Он дошел до местной площади, где с тридцатых годов располагалась и лавка «Мясо и гастрономия от Лазаруса». Через витринное стекло он увидел, как отец нарезает сыр «Гауда» для миссис Шрайбер, и помахал обоим. Затем через заднее крыльцо поднялся в квартиру на втором этаже. Мама нежно обняла его.
— Привет, дорогой. Что у тебя нового?
— Мама, — нехотя ответил он, исполняя давно заведенный ритуал, — там, где я работаю, ничего не может быть нового.

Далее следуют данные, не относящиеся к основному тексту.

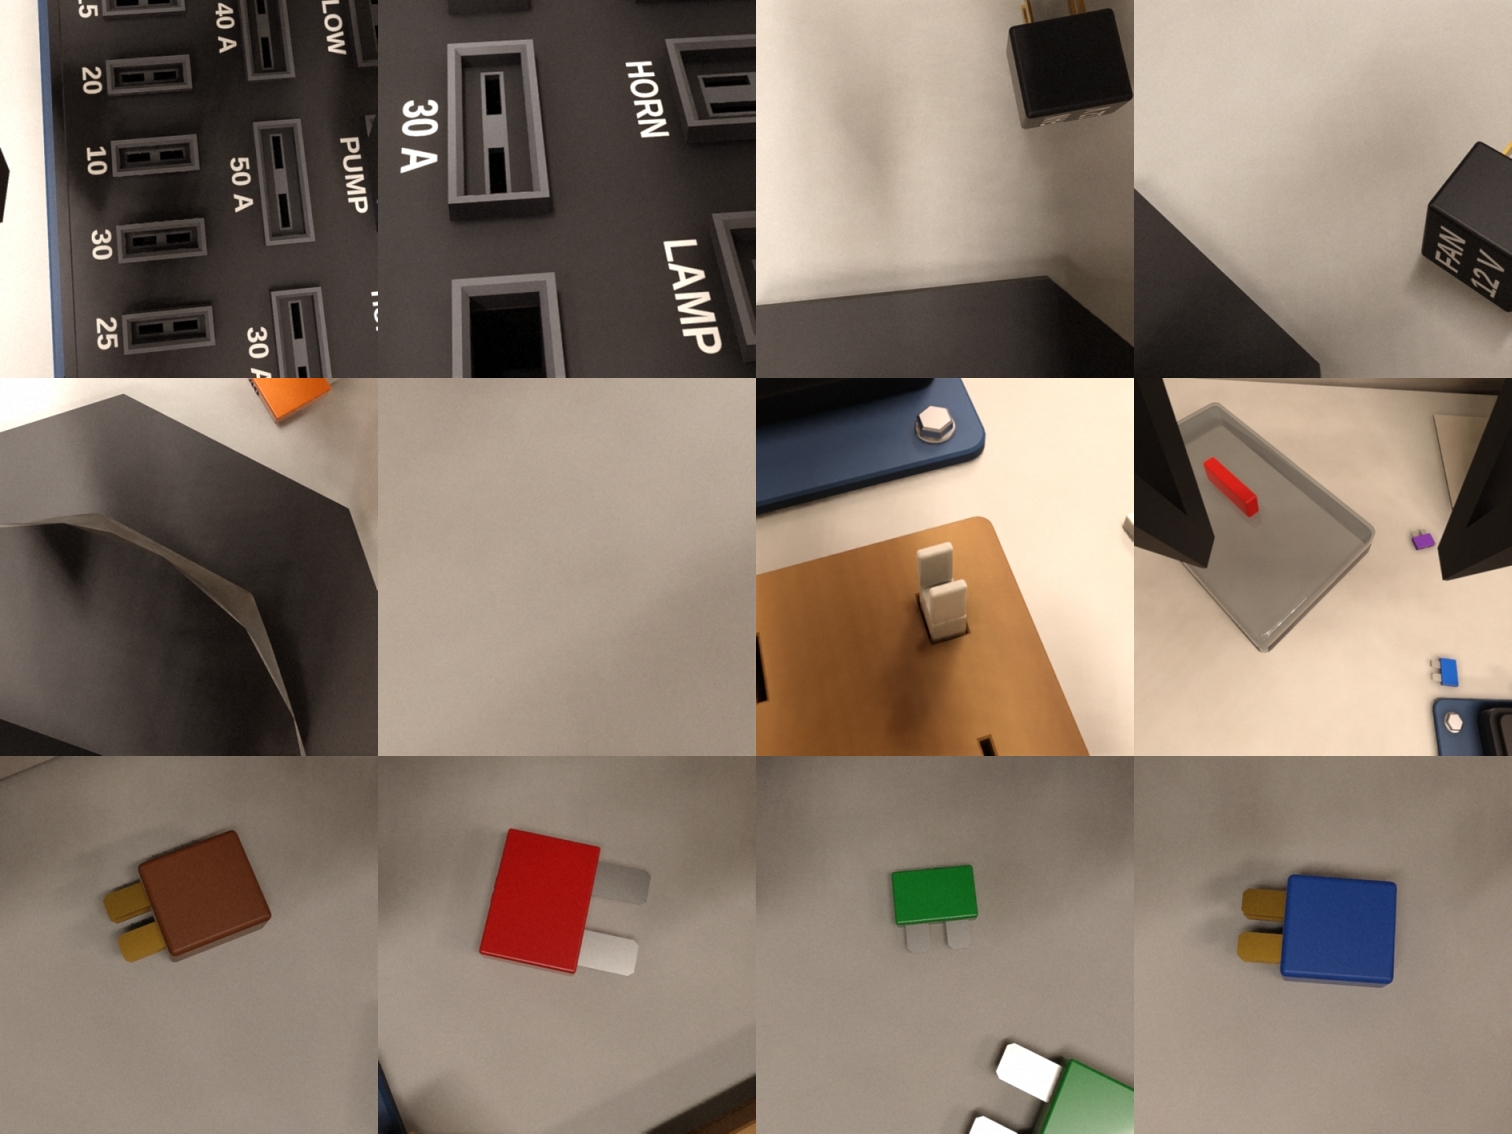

В патологоанатомическом отделении только мертвые пациенты.
— Знаю, знаю, но вдруг ты открыл новое средство от смерти? Такое ведь может произойти?
Он улыбнулся:
— Ты узнаешь об этом первая. У меня есть минутка принять душ перед ужином?
Рози кивнула и вернулась на кухню.
Горячий душ был для Сета профессиональной необходимостью. Его одежда и кожа, казалось ему, пропитывались запахом смерти, и каждый вечер, приходя из клиники, он яростно тер себя мочалкой.
В девять вечера Нэт Лазарус, как всегда, запер лавку, и уже через пять минут семья была за столом.
— Итак, мой мальчик, — спросил отец, — что у тебя новенького?
— Открыл лекарство от рака, — ответил сын с бесстрастным выражением лица.
— Чудесно, — пробормотал тот, больше поглощенный газетным репортажем о вчерашнем бейсбольном матче. — Говорю вам, — внезапно объявил он, — скоро «Кабс» выиграет чемпионат. Голову даю на отсечение!